The second observation comes from Anne Fitzpatrick-‐Mckinley’s book, Empire, Power and Indigenous Elites. Fitzpatrick-‐Mckinley makes the case that Nehemiah’s inter-‐marriage ban is more motivated by political and economic considerations than by specific appeals to biblical injunctions. The marriage ban is but one of many actions taken by Nehemiah to accomplish his primary mission. Nehemiah, Fitzpatrick-‐Mckinley asserts, was sent by the Persian Empire to establish more of an imperial presence in the region. The main strategy entailed establishing a “new elite” to counter-‐balance dynastic families who had become so strong that they could easily work against or with disregard for imperial agendas in the region.
Similarly to Guillaume, Fitzpatrick-‐Mckinley makes a good case that Nehemiah’s marriage ban was a “radical and unprecedented” departure from accepted ANE marriage norms as even reflected in biblical texts. Although there are some texts that reflect marriage limitations, there are plenty of other biblical figures who married foreign wives without criticism: Abraham, Joseph, Moses, David’s grandmother, and David. Fitzpatrick-‐Mckinley’s extensive investigation into both biblical text and archeological evidence leads her to conclude: “They [Judeans throughout the Persian Empire] used the law of the environment where they lived when it came to marriage and divorce, with no evidence as yet that they used biblical law in either of these settings.”
Fitzpatrick-‐Mckinley asserts that marriage regulation in the ANE world was mainly the preoccupation of dynastic families precisely to procure and secure wealth. This may also explain the biblical aversion to fertility cults. They were controlled by wealthy elites who used the fertility cults to control wealth distribution. There is little evidence that common folk were overly concerned about it. Nehemiah strategized to breakup a network of powerful elites who secured their wealth and influence through inter-‐marriages. By limiting who could marry who, the economic power of certain elites could be rent from their hands.
From these two examples from the Ancient Near Eastern setting, we can conclude that marriage and reproduction was a critical way to regulate ancient economies. A balance of the available labor pool could be maintained through the temple administration, and wealth could be obtained and retained through strategic economic alliances among dynastic families. Conspicuously absent from nearly all ANE texts including the Bible is a case made for any kind of marriage strictly on moral principles and devoid of economic ramifications.

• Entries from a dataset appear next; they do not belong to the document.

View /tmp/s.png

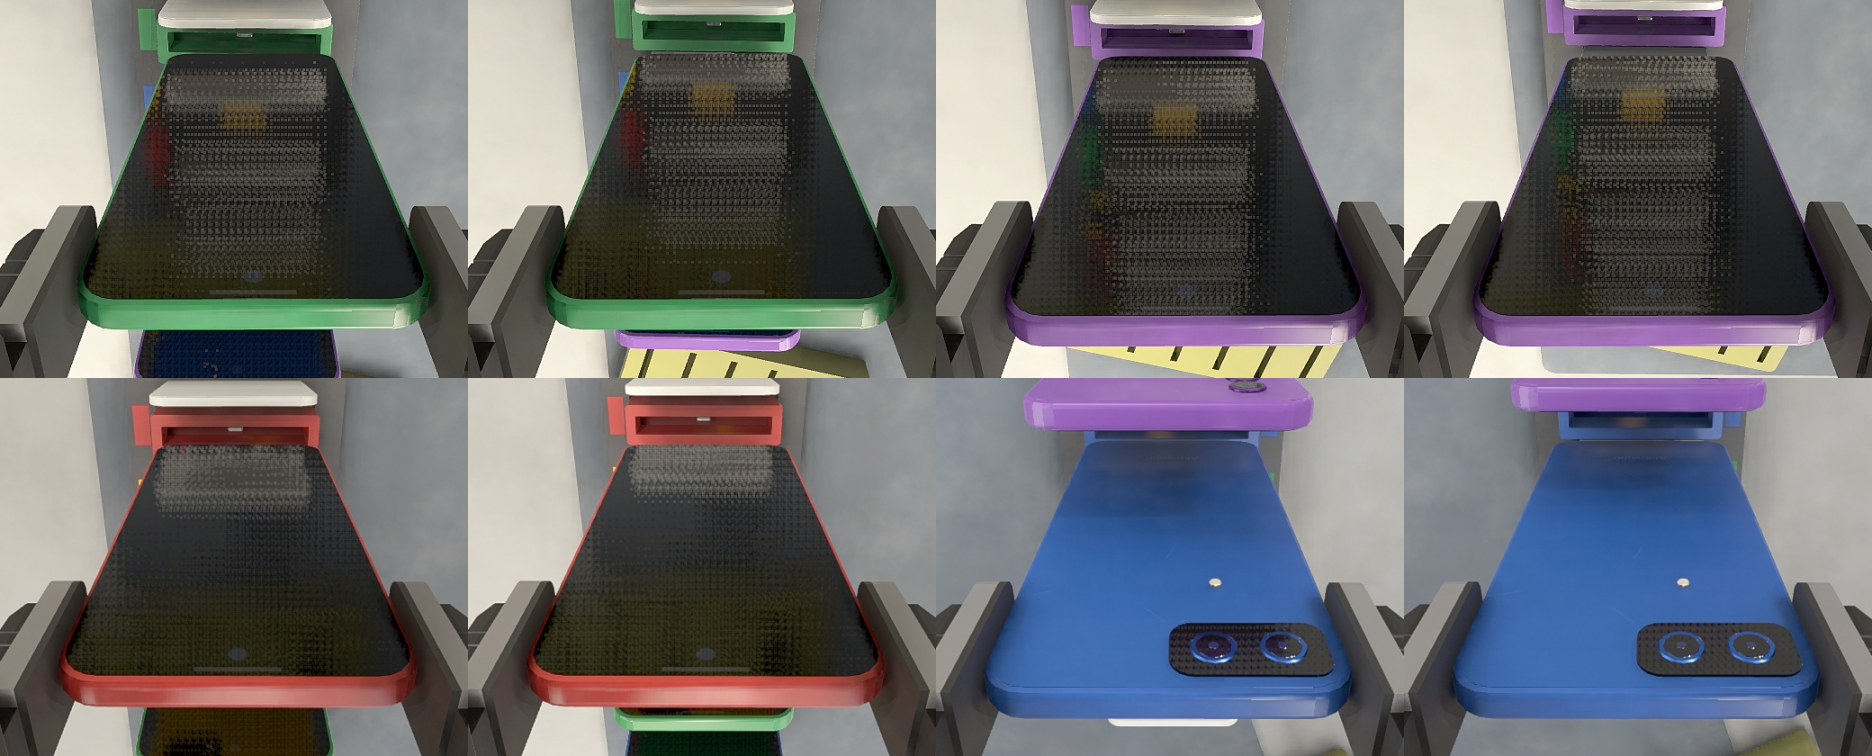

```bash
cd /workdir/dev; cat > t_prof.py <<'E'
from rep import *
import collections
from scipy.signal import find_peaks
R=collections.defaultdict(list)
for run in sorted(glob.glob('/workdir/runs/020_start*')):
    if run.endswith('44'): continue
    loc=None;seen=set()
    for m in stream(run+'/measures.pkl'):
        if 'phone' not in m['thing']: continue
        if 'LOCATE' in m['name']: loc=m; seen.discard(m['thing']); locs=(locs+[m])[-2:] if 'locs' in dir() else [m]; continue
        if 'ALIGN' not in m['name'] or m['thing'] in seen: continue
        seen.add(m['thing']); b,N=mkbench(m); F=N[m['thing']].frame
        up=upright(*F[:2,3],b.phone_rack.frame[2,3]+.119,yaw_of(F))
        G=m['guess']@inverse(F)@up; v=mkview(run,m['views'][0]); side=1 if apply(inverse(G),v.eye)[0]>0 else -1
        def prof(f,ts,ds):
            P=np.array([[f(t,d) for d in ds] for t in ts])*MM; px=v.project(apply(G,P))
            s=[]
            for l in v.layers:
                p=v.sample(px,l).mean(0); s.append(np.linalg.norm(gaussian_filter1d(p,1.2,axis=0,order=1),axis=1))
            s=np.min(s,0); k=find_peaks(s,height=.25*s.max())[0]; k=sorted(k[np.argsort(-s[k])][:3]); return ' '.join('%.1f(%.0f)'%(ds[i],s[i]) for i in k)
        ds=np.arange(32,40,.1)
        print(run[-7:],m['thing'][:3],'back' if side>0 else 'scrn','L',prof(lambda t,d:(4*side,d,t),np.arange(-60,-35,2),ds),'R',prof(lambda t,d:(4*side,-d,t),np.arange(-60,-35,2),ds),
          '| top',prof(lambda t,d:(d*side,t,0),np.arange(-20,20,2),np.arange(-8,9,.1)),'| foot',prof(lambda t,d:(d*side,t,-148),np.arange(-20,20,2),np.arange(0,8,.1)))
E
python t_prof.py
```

At least from an Ancient Near Eastern point of view, sexual relations were universally understood to encompass economics. They who control reproduction control production and they who control production want to control reproduction.
Does this have any bearing on our lives today? After all we have more distinct categories of religion, ethics, economics, and politics. We are able to keep these social constructs from bleeding into each other. Or are we? Perhaps our social categories blind us. Are our current issues around gay marriage, celibate clergy, contraception, and abortion being cloaked in religious/moral arguments in order to mask the issues of economic control? Perhaps we would do well to accept more readily the economic dynamics undergirding our current debates over the social consequences of sexual arrangements. Somebody’s investment may be at stake.